The sorption capacity of ICS-3A, using Zn as an example, is 330 mg/g, which is advantageous in comparison with such known sorbents as activated carbon. The sorption capacity of powdered activated carbon AU (PAC) is 13 mg/g Zn, and that of carbon nanotubes (SWCNT and MWCNT) reached ~43–44 mg/g. According to the research undertaken by I.A. Kuznetsova [38], humic acids in the alkaline solution have a higher sorption capacity compared to those in the acidic solution due to their transition from a colloidal state to a truly soluble one; as a result, the functional groups of humic acids have a greater capacity for the ion exchange process. Accordingly, when the mass fraction of soluble HA in the system increases, so does the sorption level. As reported in [33], the best extraction of HM ions by humic acids in the studied range occurs at pH = 7.

The experimental results of our study on tunnel water samples confirm that alkaline solutions with pH ≥ 7 exhibit the best sorbing efficiency, which is attributed to agent solubility in the alkaline medium and, accordingly, to the functional groups of humic acids having an enhanced ability to undergo the ion exchange process.

The data obtained on U confirms earlier research [39] showing that the sorption efficiency of this HA element depends on water pH. For example, at pH ≤ 6, U sorption in test water samples by the ICS-3A agent is well below 23%. This is attributed to the generation of positive charges arising from amino groups on the surfaces of HA, which improve H+ competition for U at binding sites, leading to reduced U adsorption.

The concentrations of Al, Zn, Pb, and REE in the resulting water filtrate following the application of this agent proved to be well above those in the original sample.

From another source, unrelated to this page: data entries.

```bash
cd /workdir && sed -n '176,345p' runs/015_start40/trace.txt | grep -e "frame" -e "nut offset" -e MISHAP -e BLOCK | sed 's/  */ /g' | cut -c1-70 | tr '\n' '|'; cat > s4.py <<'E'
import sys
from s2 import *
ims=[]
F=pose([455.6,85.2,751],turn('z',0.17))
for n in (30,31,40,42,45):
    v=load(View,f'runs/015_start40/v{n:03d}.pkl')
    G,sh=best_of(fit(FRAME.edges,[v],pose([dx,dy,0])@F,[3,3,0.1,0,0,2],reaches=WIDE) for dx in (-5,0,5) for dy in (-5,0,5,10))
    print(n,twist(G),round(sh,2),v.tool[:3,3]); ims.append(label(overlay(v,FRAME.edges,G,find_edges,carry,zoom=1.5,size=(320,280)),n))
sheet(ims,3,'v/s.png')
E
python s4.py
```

Such elevated contents of elements in the filtrate that resulted from the experiment are attributable to the elemental composition of the agent itself (Table 1). It should also be noted that the desorption of specified elements occurs at pH < 7. Additionally, unlike other HM ions and TEs, for Pb²⁺ ions in the acidic medium, the sorption capacity of HA ions barely depends on pH [40].

5. Conclusions

“Superhumate” demonstrates a high sorbing efficiency at the level of 60–95% when applied under dynamic conditions with a natural pH of 6.5; for REEs, this index reaches 98%. The agent’s higher sorption capacity should be noted with respect to such TMs as Sr, Mo, U, and Zn.

Estimated results regarding the dynamics of variations in organically bound carbon in the water point to the interrelation between water pH and agent solubility. The findings obtained based on simulated solutions at pH = 1.7 show that the agent does not sorb Cd, Cu, Pb, and Zn. The agent’s throughput in vitro directly depends on the diameter of the chromatographic column (sorbent location).

In summary, this sorbent can be used in sorbing TEs and TMs to remediate STS lands for the benefit of the national economy. Sorption of metals by ICS-3A under field conditions can be carried out in columns with liquid flow or filters. A column with a certain diameter and height can be loaded with a sorbent of a given mass through which contaminated water will pass. The sorbent demonstrates high sorption capacity with respect to TEs and TMs from surface water streams of tunnels at the Degelen site of the STS. It should also be noted that the ICS-3A agent is of natural origin and not environmentally toxic.